Going back to the mat, all eyes were on the Russian fighters from the Sambo 70 club, who didn't let their glorious team mate Fedor Emelianenko down.
Dominating every aspect of the fight – that's the way one of Russia's main hopefuls in the light-heavyweight division, Viktor Nemkov, overcame Shamil Vaysurov – the Combat Sambo champion of Moscow in 2008.
Meanwhile, his teammate Vitaly Minakov and Ruslan Kabdulin represented a classic rivalry between a wrestler and a hand-to-hand fighter, where two-time world sambo heavyweight champion Minakov claimed a clear victory.
Meanwhile, the next clash turned out to be one of the toughest competitions in the under 93 kilos division.

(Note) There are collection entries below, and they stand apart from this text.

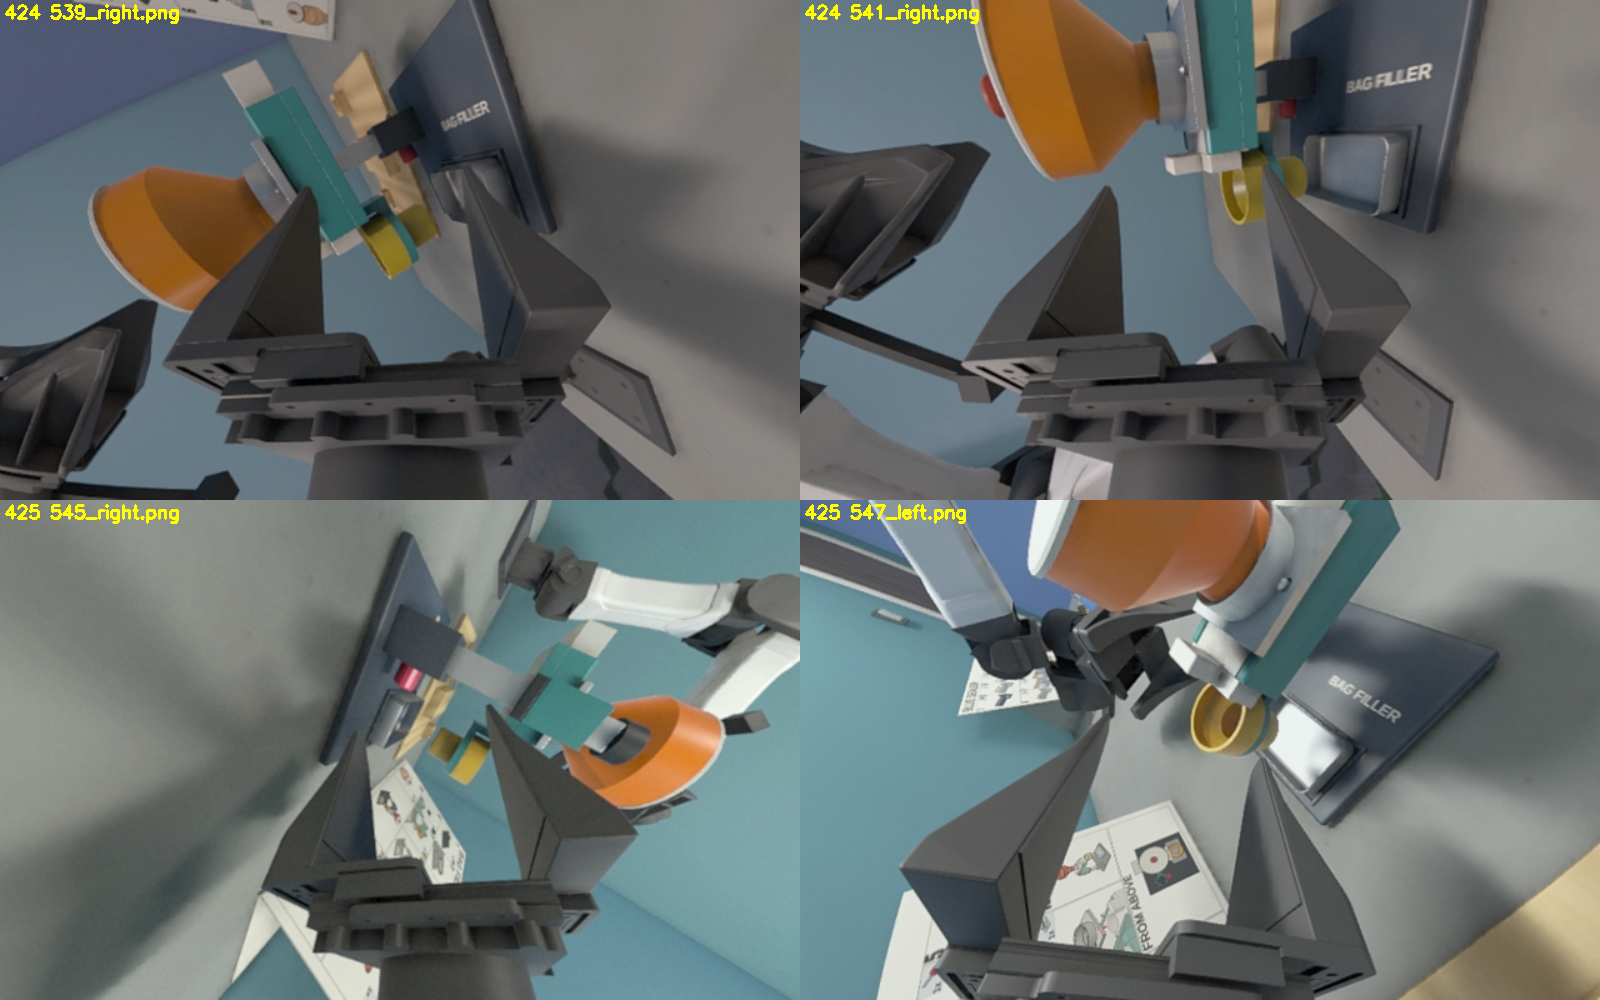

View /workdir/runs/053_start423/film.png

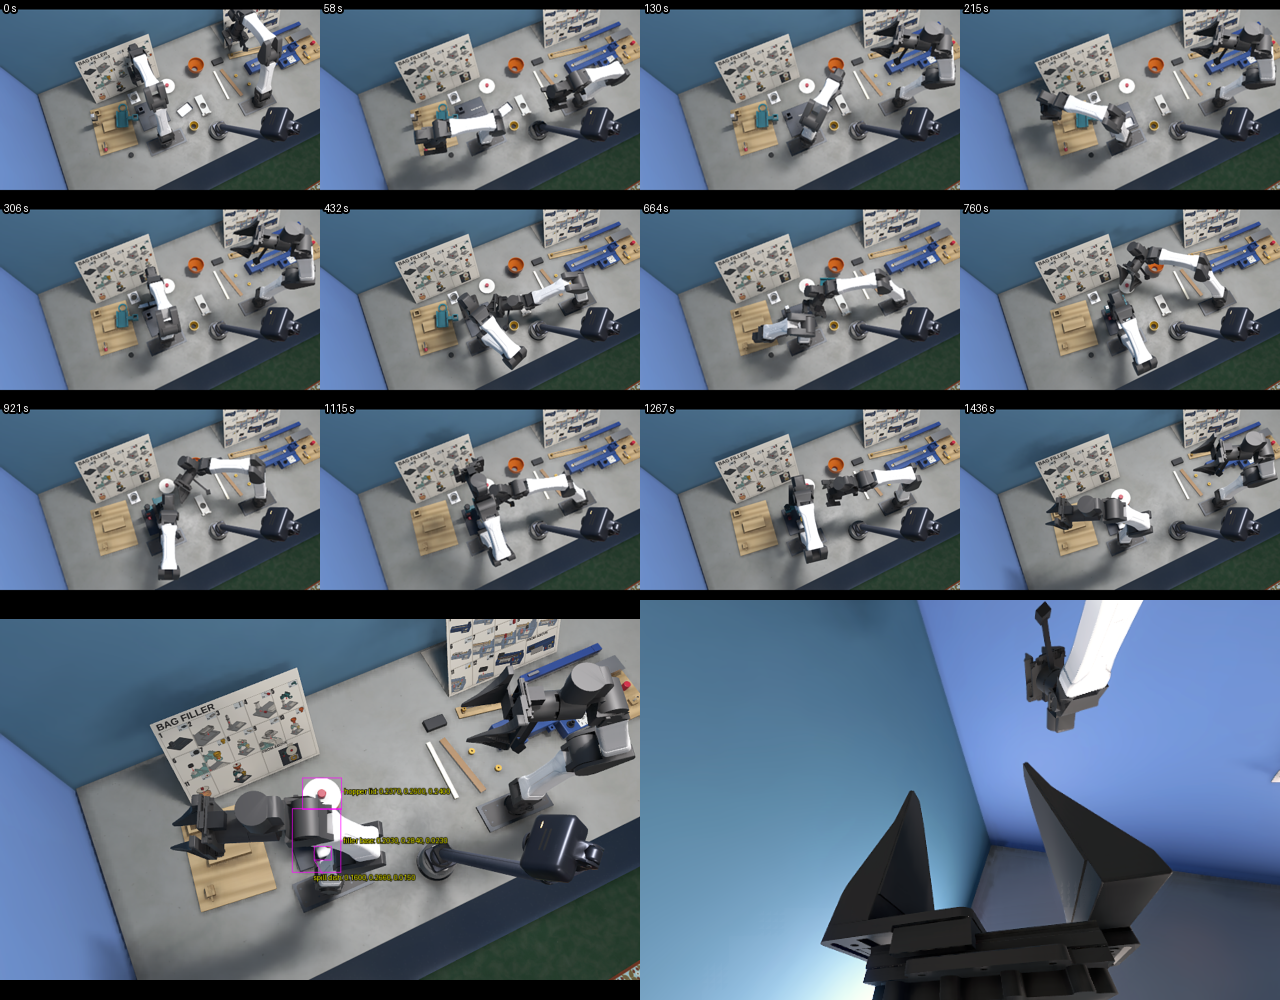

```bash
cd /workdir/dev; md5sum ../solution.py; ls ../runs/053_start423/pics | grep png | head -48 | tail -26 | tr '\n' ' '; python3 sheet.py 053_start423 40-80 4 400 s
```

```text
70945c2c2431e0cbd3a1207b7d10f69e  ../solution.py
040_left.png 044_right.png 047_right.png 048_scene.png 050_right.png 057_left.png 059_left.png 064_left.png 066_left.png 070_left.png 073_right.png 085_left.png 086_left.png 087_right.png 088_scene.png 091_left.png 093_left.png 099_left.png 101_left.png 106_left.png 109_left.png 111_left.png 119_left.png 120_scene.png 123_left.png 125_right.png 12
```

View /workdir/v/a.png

Russian Vyacheslav "Saint Fist" Vasilevsky opposed Ukraine's Sergey Guzev.
World combat sambo champion Vasilevsky was expected to dominate the fight, but the Ukrainian proved to be skillful, confident and tough.
As a result, he even looked a bit better during the first two rounds.
Although Saint Fist was keen to prove his nickname in the third – and reminded the crowd of one of the most famous Van Damme movies – "Bloodsport".
However, it was a split decision.
“My opponent turned out to be much tougher than I expected. I seemed to be slightly losing in the first two rounds. I gave my all in the third and I won it, but I still lacked power to knock him out,” Vasilevsky stressed.
The next stage of the Eastern European selection will take place in Kiev, Ukraine next month.